Berita di televisi masih menayangkan gosip tentang Selda yang katanya menjadi orang ketiga. Pernyataan acara gosip itu tak sepenuhnya salah. Selda memang hadir sebagai orang ketiga, meski awalnya ia tak tahu-menahu soal pernikahan Rangga.
Setiap ditemui wartawan, Selda tak banyak bicara. Hanya sesekali tersenyum. Sepertinya ia tak ingin menyangkal bahwa memang ada hubungan spesial antara dirinya dan Rangga. Meski pihak management sudah berusaha menutup berita itu, tetap saja masih ada media gosip yang jeli memperhatikan setiap gerak-gerik Selda.
Malam ini, Rangga kembali menerima telepon dari Selda. Ia sengaja keluar kamar. Rasanya tidak nyaman menerima telepon dari Selda sementara ada Nala disini.
Nala juga mengerti, jika itu telepon dari Selda. Sakit memang, tapi mau apa lagi. Sepertinya hubungan Selda dan Rangga sulit diakhiri.
Setengah jam sudah Rangga keluar untuk menerima telepon dari Selda. Hingga saat Nala hendak tidur, Rangga masuk. Membuat Nala mengurungkan niatnya untuk merebahkan badan.
“Nala … bisa kita bicara?” Suara Rangga terdengar berat.
Nala tahu pembicaraan ini sama beratnya dengan suara Rangga. Ia mengangguk seraya bangun. Duduk di ujung tempat tidur diikuti Rangga di sampingnya.
“Nala, hari ini aku mau bicara soal perasaan.”
Nala tersenyum, tapi bukan senyum bahagia. Ia tahu ini bukan soal perasaan yang ia inginkan.
“Sejauh ini aku memang belum menyukai kamu.”
Nala tersenyum lagi. Tikaman pertama dari ucapan Rangga.
“Perasaan kamu, aku harap perasaan kamu belum berkembang jauh.”
Tikaman kedua.
“Kita …”
“Mas … perasaan aku buat kamu sudah tumbuh. Kalau kamu belum, memangnya kamu ga mau berusaha menumbuhkan perasaan untuk aku?”
“Ini yang terbaik buat semuanya. Aku ga mau melukai perasaan kamu terlalu jauh, karena di hati aku masih ada Selda.”
“Harus aku yang pergi? Ga bisa kalau dia datang dan aku tetap di sini?”
Nala menahan genang air matanya. Tikaman ketiga belum muncul, tapi rasanya sudah menyakitkan. Sudah terasa hancur perlahan.
“Makin banyak saja yang terluka kalau begitu.”
Sempurna.
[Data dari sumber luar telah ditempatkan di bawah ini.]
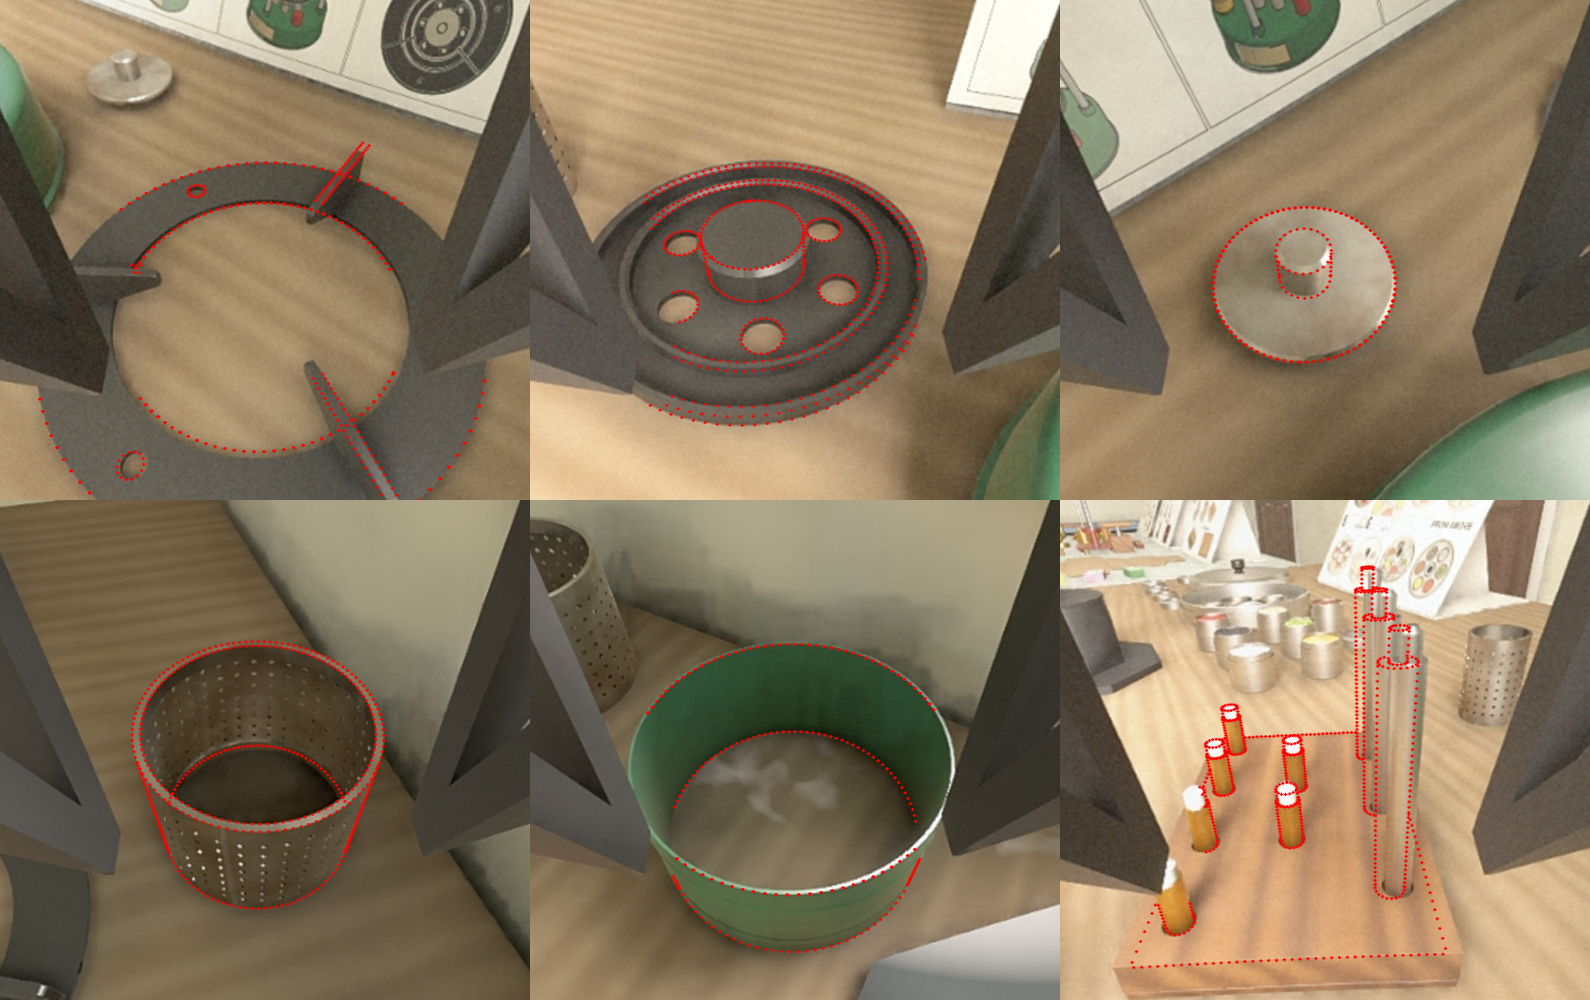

Air mata Nala jatuh, seketika deras. Tikaman terakhir telak menghancurkan hati yang selama ini dia bangun untuk bertahan.
“Kamu fikir aku ga terluka dengan perpisahan ini?” tanya Nala dengan isak perih.
Rangga terdiam. Hatinya juga sakit. Tapi jika dipaksakan Rangga khawatir akan semakin menyakitkan buat Nala. Cintanya pada Selda masih ada. Bisa saja semakin berkembang nantinya. Pun pada Nala, ada bagian hatinya yang terisi oleh Nala.